Dogma Premise # 18
The profit motive ensures that owners will command maximum productivity from non-owners whom they control.
One of the most tenuous links in the entire chain of reasoning embodied by the Myths of Capitalism is the idea that because owners are motivated by profits to maximize the effectiveness of the business, the owner will somehow be able to cause all of the workers in the enterprise to behave as if they were motivated by profits, even if they do not actually share in the profits.
Early theorists might have assumed that owners would simply discharge any workers who did not perform to the maximum not only of their own abilities, but to the maximum that could be purchased on the market for a comparable wage. However, it became clear in the 20th century that extracting maximum productivity from employees was a more subtle problem. The century began with strikes, slowdowns, and worker sabotage, and ended with participatory management, self-governing work teams, and a fully developed science of “human resources” focused on the psychology of motivation.

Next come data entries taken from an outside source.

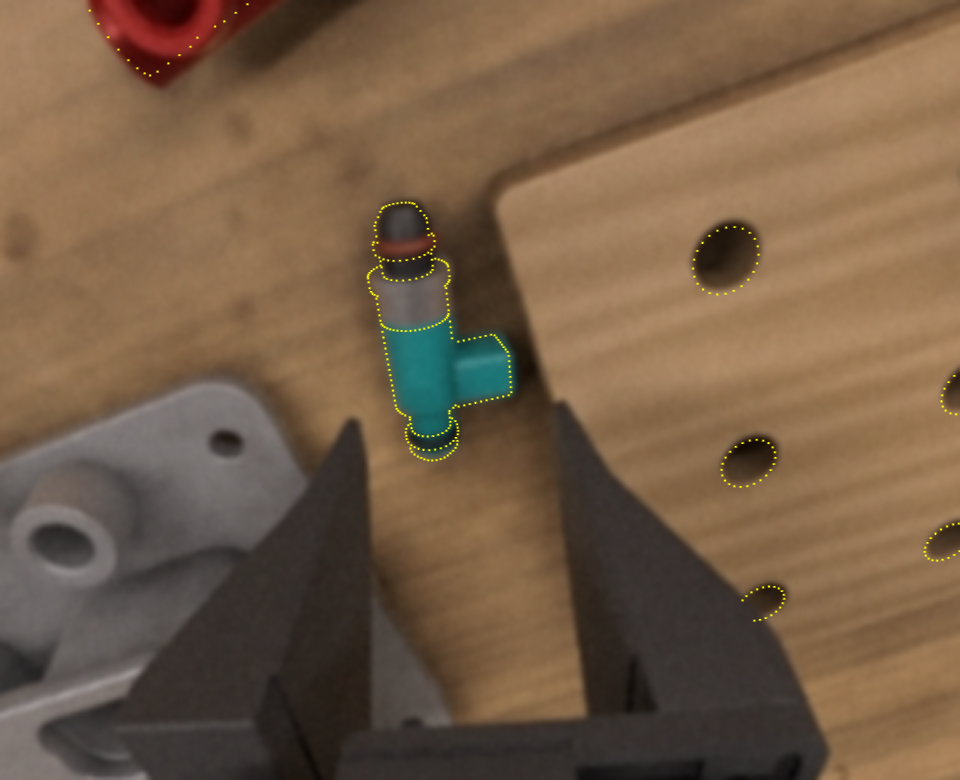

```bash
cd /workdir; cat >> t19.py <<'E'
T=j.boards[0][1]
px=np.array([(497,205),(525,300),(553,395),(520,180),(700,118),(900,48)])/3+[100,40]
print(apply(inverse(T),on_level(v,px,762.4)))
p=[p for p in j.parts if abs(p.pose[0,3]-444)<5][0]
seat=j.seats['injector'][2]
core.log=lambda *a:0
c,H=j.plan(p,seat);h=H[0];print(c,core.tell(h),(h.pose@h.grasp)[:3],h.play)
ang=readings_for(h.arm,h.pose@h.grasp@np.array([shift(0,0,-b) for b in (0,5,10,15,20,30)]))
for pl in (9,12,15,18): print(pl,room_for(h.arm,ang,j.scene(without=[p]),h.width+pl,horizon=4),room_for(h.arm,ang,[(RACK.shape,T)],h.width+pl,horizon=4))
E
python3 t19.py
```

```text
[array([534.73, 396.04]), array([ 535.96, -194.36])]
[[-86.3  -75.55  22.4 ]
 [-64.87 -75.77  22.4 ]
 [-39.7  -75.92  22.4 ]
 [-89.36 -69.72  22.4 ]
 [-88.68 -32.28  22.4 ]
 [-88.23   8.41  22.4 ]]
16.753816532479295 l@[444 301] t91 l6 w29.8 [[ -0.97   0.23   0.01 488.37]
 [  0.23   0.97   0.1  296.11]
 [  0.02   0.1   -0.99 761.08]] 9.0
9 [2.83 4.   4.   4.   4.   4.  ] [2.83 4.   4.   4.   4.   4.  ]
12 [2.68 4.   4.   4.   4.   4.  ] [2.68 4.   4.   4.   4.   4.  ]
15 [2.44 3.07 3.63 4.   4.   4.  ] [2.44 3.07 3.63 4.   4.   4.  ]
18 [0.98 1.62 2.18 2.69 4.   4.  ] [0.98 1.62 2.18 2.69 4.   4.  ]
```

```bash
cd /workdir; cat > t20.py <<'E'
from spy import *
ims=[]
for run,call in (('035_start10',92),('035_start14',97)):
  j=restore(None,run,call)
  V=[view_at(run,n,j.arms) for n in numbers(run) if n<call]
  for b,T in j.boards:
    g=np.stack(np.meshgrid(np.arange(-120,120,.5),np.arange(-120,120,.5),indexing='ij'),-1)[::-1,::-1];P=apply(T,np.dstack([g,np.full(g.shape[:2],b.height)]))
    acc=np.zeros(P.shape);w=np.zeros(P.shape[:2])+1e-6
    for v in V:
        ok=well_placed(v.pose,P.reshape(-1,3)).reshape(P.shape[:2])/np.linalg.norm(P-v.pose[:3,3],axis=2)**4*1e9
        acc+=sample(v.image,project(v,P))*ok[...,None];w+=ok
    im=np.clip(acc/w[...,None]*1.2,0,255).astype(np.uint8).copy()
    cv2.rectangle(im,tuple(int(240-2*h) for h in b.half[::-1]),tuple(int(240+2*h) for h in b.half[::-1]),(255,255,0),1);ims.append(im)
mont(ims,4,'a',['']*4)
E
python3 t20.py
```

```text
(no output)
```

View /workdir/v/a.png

Other businesses have tried to expand the pool of workers with a direct stake in the fortunes of the business by providing senior management with stock options, and encouraging all employees to purchase the company’s stock. Other firms went further an provided an “all employee bonus” of perhaps 2% of salary if the company met its financial targets.
These approaches proved of limited effectiveness. A general economic downturn might destroy the value of stock options through no fault of the manager’s, and few but senior managers participated anyway. The illusion of profit-sharing at 2% of wages fooled very few. A $50K/year worker who gets a $1K bonus at year’s end (2%) might be glad to have the money, but it hardly provides the same kind of incentive felt by senior managers driving expensive cars and enjoying island vacations based on the same economic performance. The same could be said of a few shares of stock resulting from an Employee Stock Ownership Plan, which in most instances did not result in windfalls that could not be attained through any other investment vehicle.
Although a significant number of employees try to participate in the pyramid scheme sometimes called a “career ladder” to upper management, the majority typically do not try for it, and most of the remainder become disillusioned when their early failed attempts at promotion convince them that the game is rigged.
Indeed, a multitude of schemes and psychological ploys, from promises to threats to electronic surveillance have been dreamt up over time to solve this problem, but it stubbornly persists. CEOs who tell their senior managers to do whatever it takes to make the workforce behave as if they were as dedicated to the firm’s success as those who would profit from it might as well tell them to transform lead into gold.
To the extent that the profit motive is considered a strong motivation, no amount effort can discover that motivation in people who do not in fact share much in the profits or significantly influence the outcome. Nor can that motive be synthesized from vague suggestions that if the business does poorly then people will be laid off, and if it does well then the business will be able to fund better working conditions. The connections are notoriously tenuous, and in truth the workers often feel as fungible as they are viewed, and know they will be able to get a job elsewhere.
The economic model that assumes a profit motive will incent efficiency and conscientiousness only applies in the case of a sole proprietorship or very small partnership. As the enterprise grows in size, the profit motive becomes less relevant in guiding the behavior of those who do the work. Large organizations seem to universally become Dilbert-like workplaces, where the goal is not to be productive, but to avoid being seen as unproductive -- a far easier task.
In short, the profit motive does not and cannot assure efficiency and effectiveness in an economy dominated by medium- or large-sized enterprises staffed by people who do not share in the profits. An impressive science of workplace motivation and manipulation has developed, but to the extent that it is effective, it could be applied instead of the profit motive, rather than in service to the profit motive. The profit motive itself has only a modest effect -- certainly not enough to consider it the strongest motivating force in the economy, as compared, for example, to worker-owned businesses that really do align the success of the business with the fates of its stakeholders, but not necessarily based on profits.